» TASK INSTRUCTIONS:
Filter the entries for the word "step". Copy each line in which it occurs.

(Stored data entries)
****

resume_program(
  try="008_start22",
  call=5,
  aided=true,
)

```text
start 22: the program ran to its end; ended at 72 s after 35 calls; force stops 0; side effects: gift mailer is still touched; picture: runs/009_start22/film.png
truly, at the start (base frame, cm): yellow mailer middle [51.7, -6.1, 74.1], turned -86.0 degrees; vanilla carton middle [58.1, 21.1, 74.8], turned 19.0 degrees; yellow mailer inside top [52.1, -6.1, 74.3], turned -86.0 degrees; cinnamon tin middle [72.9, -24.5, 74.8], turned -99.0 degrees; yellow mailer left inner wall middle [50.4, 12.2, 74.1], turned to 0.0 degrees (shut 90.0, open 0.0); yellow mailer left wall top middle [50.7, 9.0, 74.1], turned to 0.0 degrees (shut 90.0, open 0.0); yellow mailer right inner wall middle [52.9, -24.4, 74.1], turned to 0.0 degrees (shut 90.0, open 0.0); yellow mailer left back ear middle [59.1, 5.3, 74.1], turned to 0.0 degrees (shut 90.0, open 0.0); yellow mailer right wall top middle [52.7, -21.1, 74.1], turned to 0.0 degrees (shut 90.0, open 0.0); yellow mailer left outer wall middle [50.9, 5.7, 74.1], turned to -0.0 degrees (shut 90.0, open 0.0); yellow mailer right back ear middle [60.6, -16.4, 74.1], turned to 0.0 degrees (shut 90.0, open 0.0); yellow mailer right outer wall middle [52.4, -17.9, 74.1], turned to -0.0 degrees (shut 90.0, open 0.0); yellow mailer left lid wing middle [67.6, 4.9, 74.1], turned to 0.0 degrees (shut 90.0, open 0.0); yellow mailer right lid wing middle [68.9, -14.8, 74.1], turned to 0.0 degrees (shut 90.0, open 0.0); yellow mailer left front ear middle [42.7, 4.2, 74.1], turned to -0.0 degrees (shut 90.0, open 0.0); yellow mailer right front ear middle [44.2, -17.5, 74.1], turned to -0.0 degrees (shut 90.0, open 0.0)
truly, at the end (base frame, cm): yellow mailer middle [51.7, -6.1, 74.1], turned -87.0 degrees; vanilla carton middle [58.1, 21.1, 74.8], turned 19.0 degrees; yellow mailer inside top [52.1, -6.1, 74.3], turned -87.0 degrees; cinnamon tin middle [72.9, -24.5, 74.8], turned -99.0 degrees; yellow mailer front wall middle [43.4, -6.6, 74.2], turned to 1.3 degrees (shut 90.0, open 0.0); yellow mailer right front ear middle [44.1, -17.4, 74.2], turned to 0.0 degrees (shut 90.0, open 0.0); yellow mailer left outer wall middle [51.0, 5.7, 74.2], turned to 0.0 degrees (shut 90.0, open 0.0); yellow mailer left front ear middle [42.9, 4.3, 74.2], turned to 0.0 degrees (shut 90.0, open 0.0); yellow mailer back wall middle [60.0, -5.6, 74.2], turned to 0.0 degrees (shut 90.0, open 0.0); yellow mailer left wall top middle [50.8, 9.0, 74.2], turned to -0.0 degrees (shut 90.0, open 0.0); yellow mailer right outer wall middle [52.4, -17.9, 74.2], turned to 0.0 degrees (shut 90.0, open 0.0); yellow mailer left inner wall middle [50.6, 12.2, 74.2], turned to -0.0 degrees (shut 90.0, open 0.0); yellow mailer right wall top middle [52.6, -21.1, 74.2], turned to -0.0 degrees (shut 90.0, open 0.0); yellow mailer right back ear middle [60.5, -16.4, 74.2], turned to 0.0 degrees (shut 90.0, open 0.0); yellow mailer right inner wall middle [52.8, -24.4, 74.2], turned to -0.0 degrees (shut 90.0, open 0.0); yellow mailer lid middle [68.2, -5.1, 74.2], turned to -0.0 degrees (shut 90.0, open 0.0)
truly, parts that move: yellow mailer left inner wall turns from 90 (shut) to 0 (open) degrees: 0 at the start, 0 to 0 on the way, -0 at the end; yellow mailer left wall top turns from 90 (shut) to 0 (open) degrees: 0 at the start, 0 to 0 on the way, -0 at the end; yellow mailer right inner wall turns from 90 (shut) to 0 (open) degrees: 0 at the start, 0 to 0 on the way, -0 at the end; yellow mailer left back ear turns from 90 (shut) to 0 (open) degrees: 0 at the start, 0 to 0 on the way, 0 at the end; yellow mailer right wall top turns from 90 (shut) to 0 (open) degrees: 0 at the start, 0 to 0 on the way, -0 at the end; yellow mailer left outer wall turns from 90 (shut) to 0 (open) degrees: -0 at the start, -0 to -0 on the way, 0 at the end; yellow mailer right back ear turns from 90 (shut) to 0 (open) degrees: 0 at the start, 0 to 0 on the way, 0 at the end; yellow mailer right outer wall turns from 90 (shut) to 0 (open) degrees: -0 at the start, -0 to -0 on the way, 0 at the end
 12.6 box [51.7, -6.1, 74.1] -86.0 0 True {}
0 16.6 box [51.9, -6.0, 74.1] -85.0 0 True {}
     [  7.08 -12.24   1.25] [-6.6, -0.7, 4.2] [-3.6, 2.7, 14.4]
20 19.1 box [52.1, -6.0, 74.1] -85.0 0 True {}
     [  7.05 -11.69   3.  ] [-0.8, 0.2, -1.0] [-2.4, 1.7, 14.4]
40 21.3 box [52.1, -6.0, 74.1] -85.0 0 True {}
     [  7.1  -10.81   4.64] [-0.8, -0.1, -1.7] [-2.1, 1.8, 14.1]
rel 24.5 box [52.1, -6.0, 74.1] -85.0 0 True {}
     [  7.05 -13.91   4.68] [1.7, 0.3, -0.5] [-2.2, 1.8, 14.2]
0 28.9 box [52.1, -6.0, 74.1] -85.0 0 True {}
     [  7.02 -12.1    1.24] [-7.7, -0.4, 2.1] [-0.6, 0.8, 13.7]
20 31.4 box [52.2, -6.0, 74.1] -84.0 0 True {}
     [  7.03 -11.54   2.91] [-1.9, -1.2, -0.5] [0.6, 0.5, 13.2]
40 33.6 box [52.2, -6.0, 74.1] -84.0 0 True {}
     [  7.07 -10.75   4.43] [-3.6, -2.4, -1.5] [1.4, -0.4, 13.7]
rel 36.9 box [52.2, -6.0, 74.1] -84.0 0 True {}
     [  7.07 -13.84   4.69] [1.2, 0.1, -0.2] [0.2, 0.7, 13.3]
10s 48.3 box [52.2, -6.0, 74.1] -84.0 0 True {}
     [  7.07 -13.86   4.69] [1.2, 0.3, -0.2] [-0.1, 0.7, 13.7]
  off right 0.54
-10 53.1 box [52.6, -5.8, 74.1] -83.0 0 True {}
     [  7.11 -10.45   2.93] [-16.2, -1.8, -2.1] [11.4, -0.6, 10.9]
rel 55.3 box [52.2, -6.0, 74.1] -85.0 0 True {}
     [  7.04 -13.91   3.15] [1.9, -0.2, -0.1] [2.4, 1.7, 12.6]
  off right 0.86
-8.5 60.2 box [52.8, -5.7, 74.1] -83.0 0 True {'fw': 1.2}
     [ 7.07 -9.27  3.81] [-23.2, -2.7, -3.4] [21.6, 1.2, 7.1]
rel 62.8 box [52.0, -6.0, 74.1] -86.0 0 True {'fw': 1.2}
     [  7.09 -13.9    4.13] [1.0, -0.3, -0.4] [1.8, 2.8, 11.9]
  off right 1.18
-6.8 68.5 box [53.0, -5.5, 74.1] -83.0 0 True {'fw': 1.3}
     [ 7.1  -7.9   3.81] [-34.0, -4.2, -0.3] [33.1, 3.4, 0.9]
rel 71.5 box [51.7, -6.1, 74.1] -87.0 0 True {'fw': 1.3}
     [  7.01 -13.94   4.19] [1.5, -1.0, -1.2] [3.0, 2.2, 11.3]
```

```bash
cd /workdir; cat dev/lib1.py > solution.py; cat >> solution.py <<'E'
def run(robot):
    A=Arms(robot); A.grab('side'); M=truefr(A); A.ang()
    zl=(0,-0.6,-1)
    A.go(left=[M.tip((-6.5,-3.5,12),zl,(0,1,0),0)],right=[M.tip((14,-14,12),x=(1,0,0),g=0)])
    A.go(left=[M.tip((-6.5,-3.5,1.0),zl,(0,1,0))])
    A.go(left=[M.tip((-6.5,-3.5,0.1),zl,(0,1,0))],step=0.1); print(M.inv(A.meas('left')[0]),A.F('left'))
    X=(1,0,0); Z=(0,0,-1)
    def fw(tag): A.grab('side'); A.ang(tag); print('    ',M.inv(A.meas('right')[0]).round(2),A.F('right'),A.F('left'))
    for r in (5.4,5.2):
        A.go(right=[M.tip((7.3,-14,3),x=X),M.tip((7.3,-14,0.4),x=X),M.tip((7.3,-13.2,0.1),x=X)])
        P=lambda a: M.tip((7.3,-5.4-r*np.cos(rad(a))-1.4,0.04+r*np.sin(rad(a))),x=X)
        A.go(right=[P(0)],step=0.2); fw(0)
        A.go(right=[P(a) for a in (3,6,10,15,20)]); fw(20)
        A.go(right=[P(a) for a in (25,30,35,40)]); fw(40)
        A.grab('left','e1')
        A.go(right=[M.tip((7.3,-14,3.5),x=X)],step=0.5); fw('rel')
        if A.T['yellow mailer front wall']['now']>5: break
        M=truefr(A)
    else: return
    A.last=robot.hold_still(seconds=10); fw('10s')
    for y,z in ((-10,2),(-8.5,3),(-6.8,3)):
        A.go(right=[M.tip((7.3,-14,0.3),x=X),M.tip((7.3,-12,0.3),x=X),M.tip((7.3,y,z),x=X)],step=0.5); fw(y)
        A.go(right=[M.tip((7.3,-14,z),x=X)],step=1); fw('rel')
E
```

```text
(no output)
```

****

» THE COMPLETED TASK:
    A.go(left=[M.tip((-6.5,-3.5,0.1),zl,(0,1,0))],step=0.1); print(M.inv(A.meas('left')[0]),A.F('left'))
        A.go(right=[P(0)],step=0.2); fw(0)
        A.go(right=[M.tip((7.3,-14,3.5),x=X)],step=0.5); fw('rel')
        A.go(right=[M.tip((7.3,-14,0.3),x=X),M.tip((7.3,-12,0.3),x=X),M.tip((7.3,y,z),x=X)],step=0.5); fw(y)
        A.go(right=[M.tip((7.3,-14,z),x=X)],step=1); fw('rel')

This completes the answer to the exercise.